Haplochela trigonota

Scientific classification
- Kingdom: Animalia
- Phylum: Arthropoda
- Class: Insecta
- Order: Lepidoptera
- Family: Gelechiidae
- Genus: Haplochela
- Species: H. trigonota
- Binomial name: Haplochela trigonota (Walsingham, 1911)
- Synonyms: Psoricoptera trigonota Walsingham, 1911 ; Chelaria mundana Meyrick, 1914 ;

= Haplochela trigonota =

- Authority: (Walsingham, 1911)

Species of moth

Haplochela trigonota is a moth in the family Gelechiidae. It was described by Thomas de Grey in 1911. It is found in Mexico, Panama, Guyana and Brazil.
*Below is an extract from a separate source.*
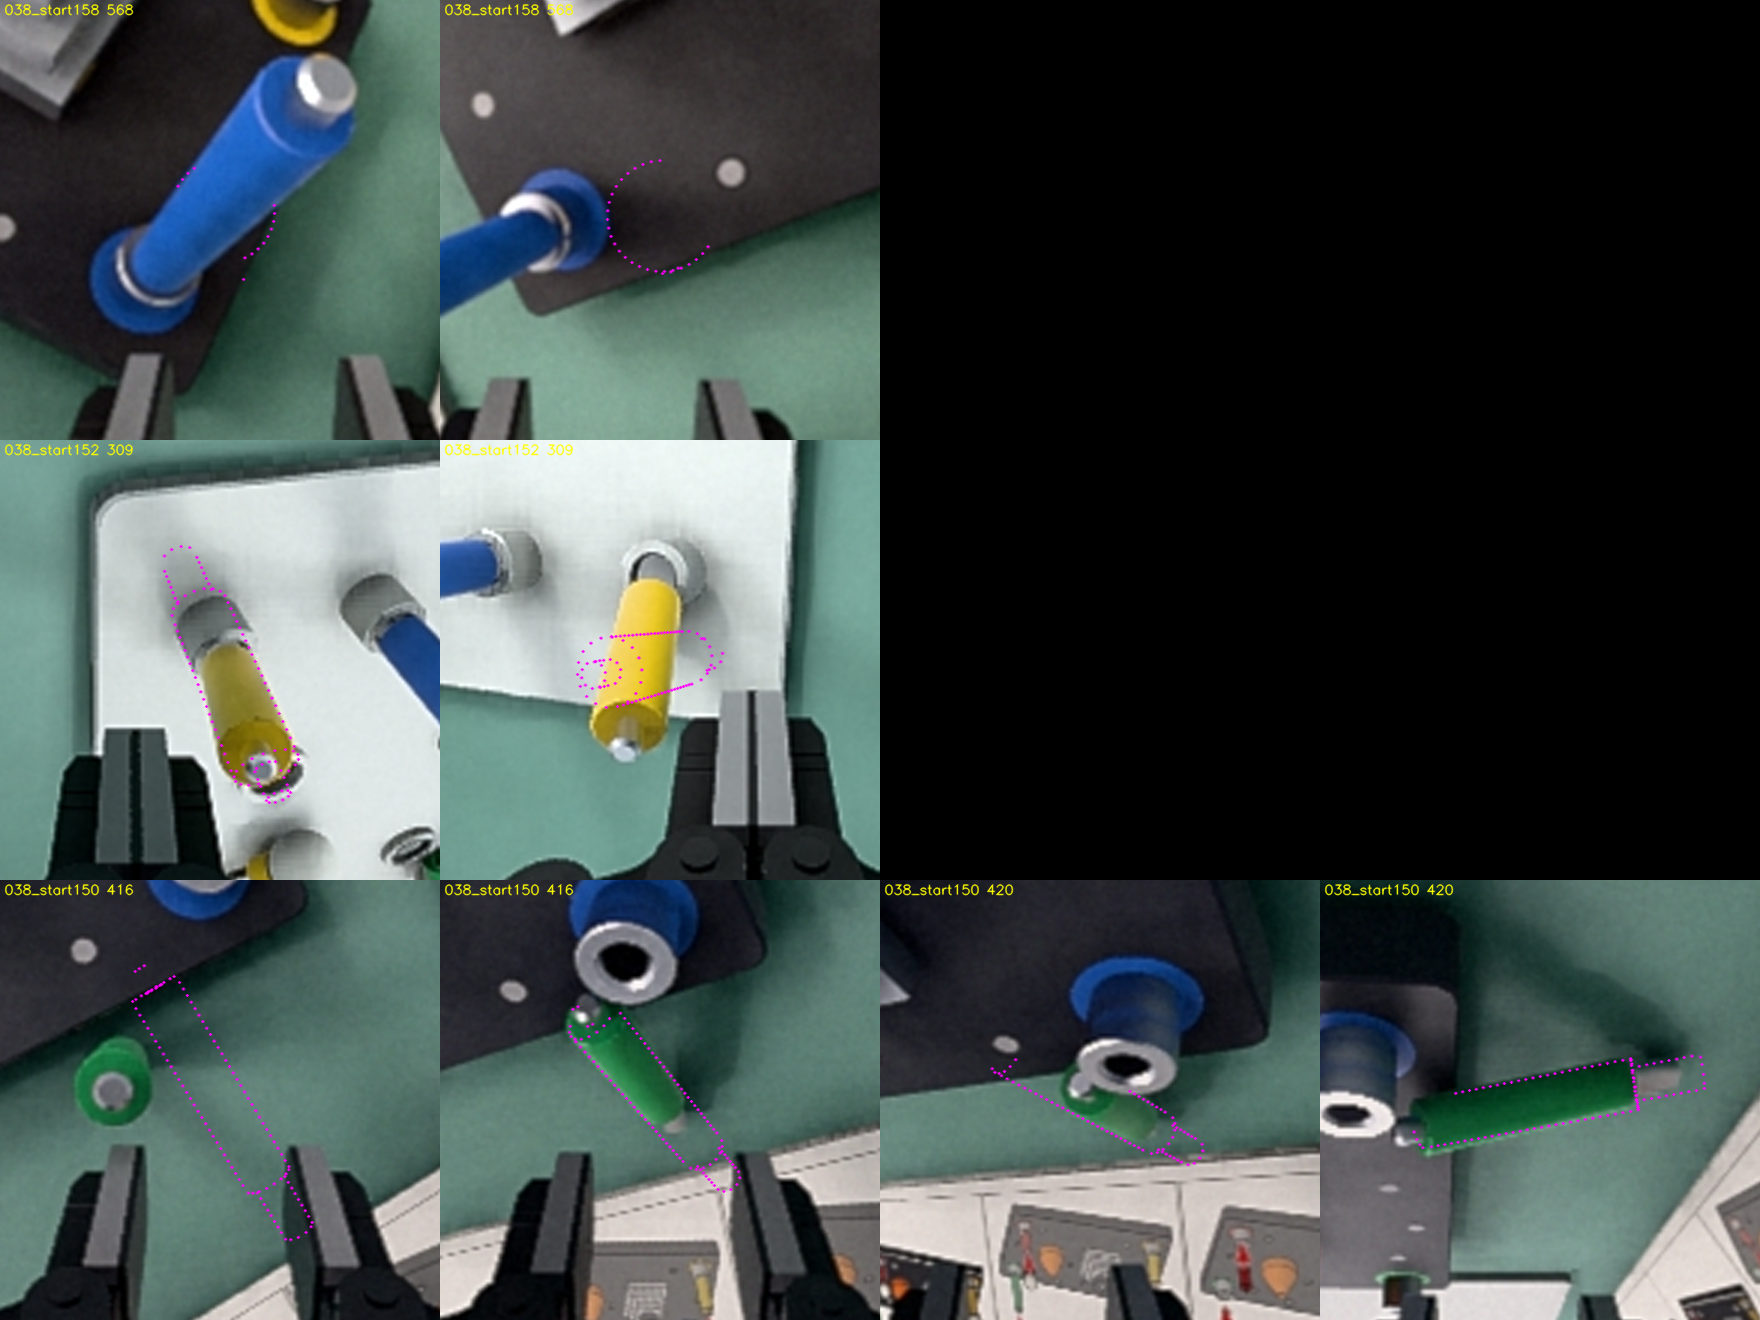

The wingspan is 16–21 mm. The fore-wings are shining, fawn-ochreous, mottled with darker and paler shades of umber-brown, with some fuscous scaling at the base. There is a conspicuous flap of scales at the start of the cell and a large triangular patch on the middle of the costa, consisting of two shades of umber-brown, with some dark fuscous, preceded and followed by small costal spots of the same colour. Below it, towards the dorsum near to the base, are a few raised scales of umber-brown. The outer third of the wing, except towards the costa, is much shaded with umber-brown, mottled, especially along the termen, with dark fuscous. The hind-wings are grayish brown.